Tous le jours, se tient une assemblée générale de lutte, ouverte à tou-te-s, pour par exemple :

- (s’)informer sur les différents secteurs en lutte localement

- s’organiser pour participer à la lutte (soutien aux grévistes et aux autres AG locales, participation aux actions prévues ou spontanées)

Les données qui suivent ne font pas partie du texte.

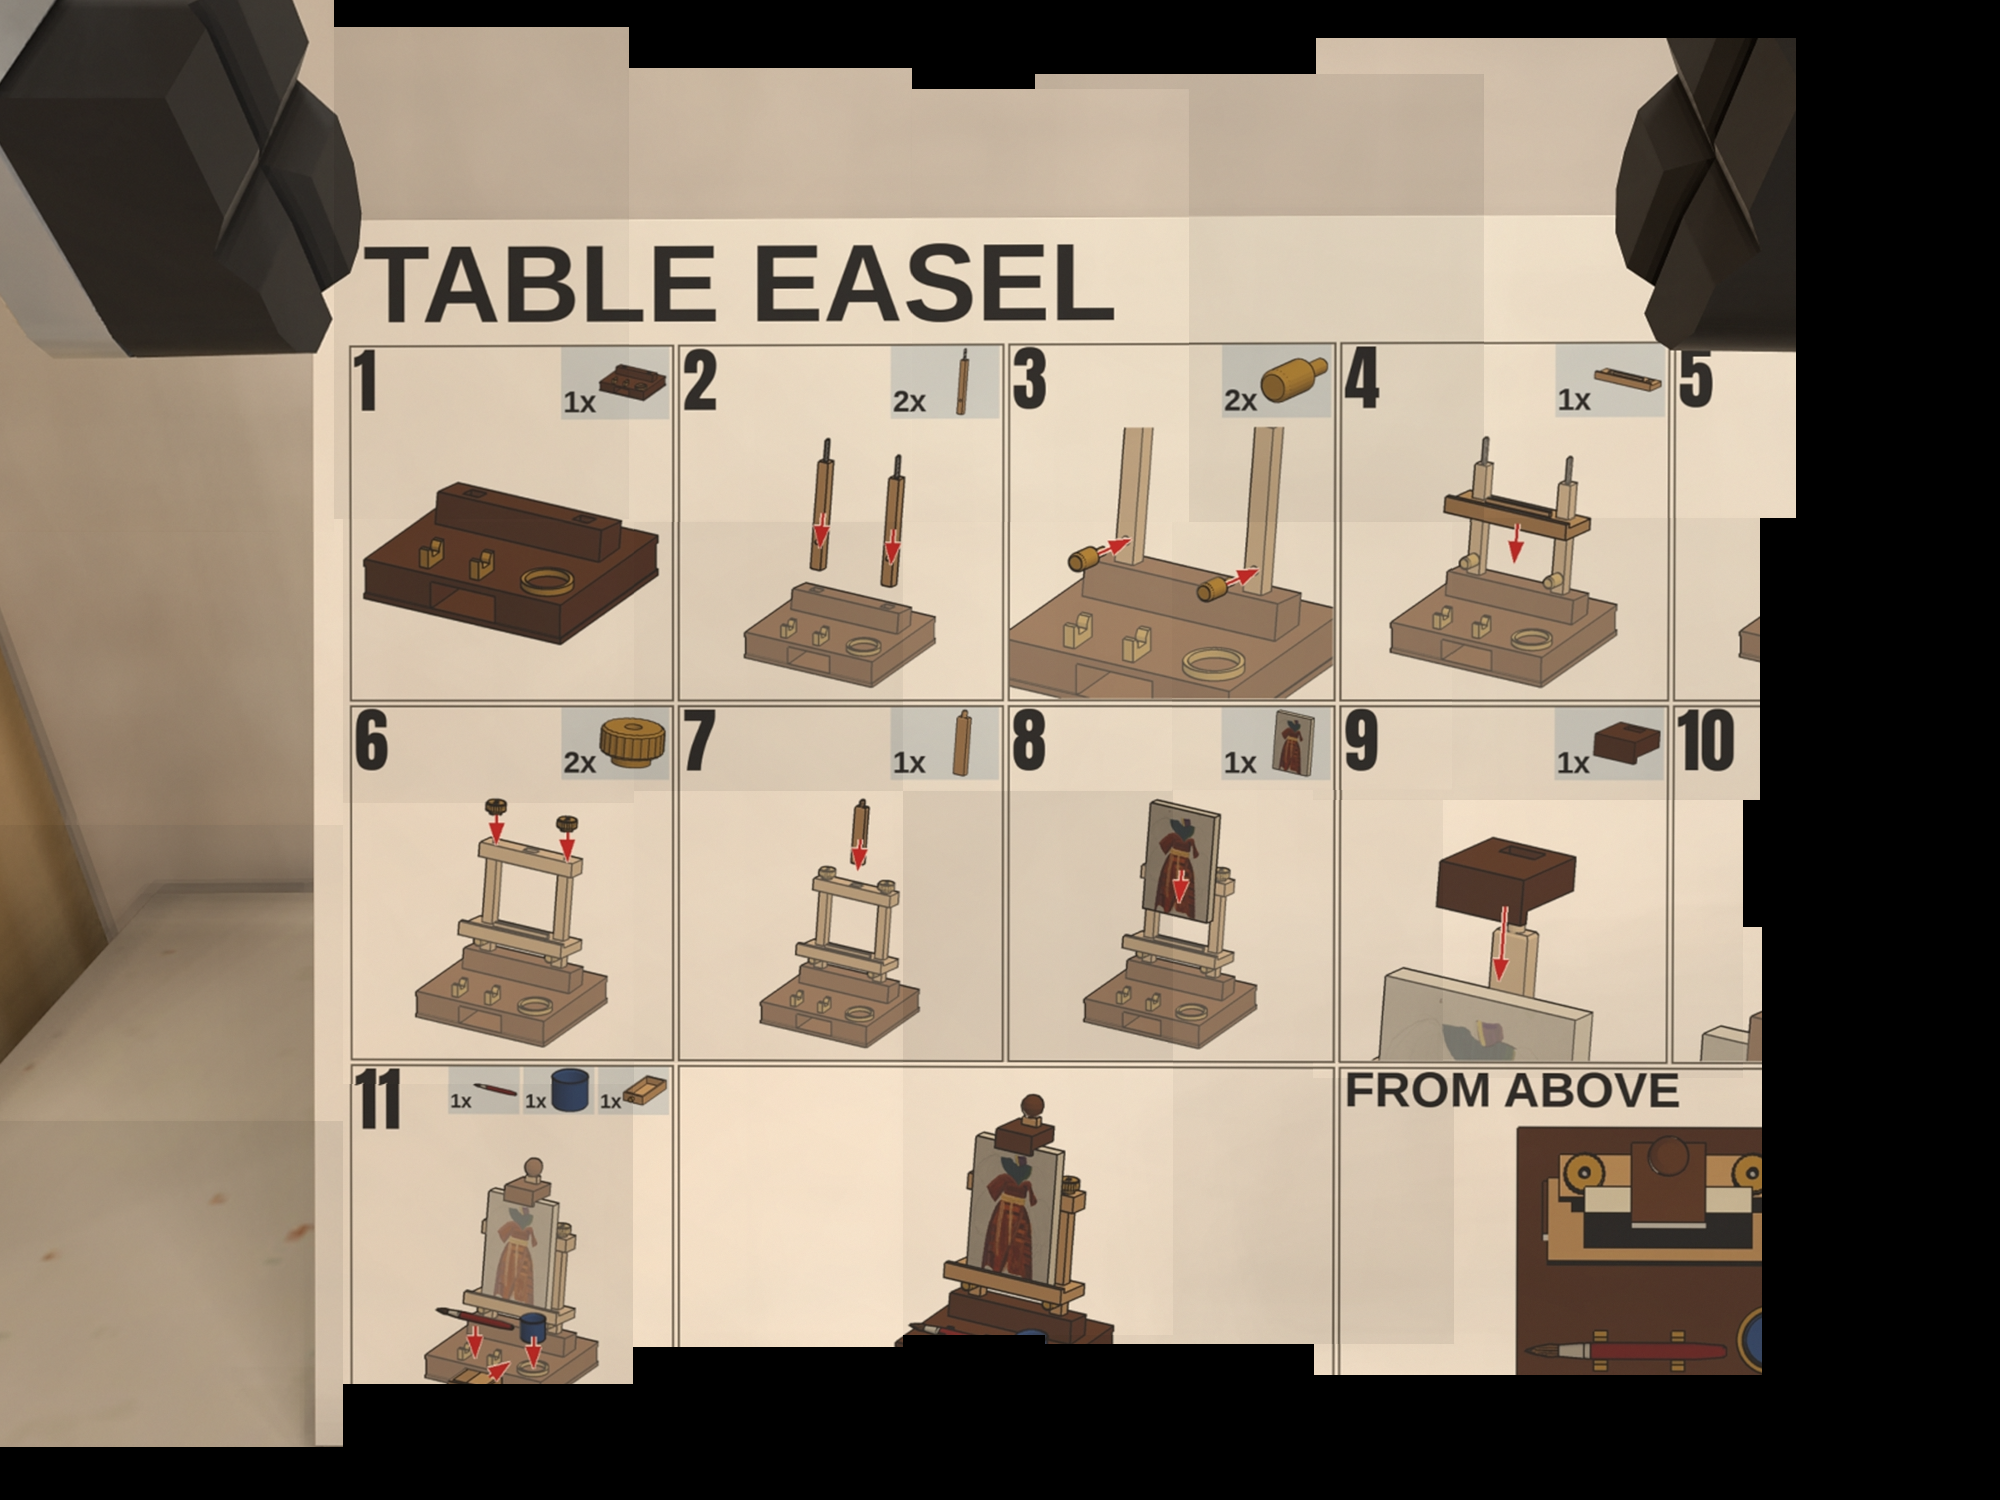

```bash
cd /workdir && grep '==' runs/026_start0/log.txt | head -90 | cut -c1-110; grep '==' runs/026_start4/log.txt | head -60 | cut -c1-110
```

- développer notre capacité d’agir ensemble en organisant nos propres actions, et en les réalisant de suite dans un incroyable duo pertinence/efficacité

- et tout ce que vous voudrez qui puisse apporter de la joie et de l’énergie, du manger ou du boire, des idées lumineuses et fantastiques à la lutte en cours

On ne négocie pas un recul social, on le combat par la grève générale !

La lutte est inévitable !
Notre but : le partage des richesses que NOUS produisons.
Nos armes : la grève générale et l’action directe large et populaire.

POUR LE RETRAIT DE LA RÉFORME DES RETRAITES ET PLUS ENCORE !
POUR LA GREVE RECONDUCTIBLE !
AGISSONS POUR BLOQUER L’ECONOMIE !
MOBILISONS-NOUS TOUS ET TOUTES DANS L’ACTION ET LA GREVE !

Rendez-vous, tous les jours à 17h sur le parvis de la gare, pour continuer la lutte.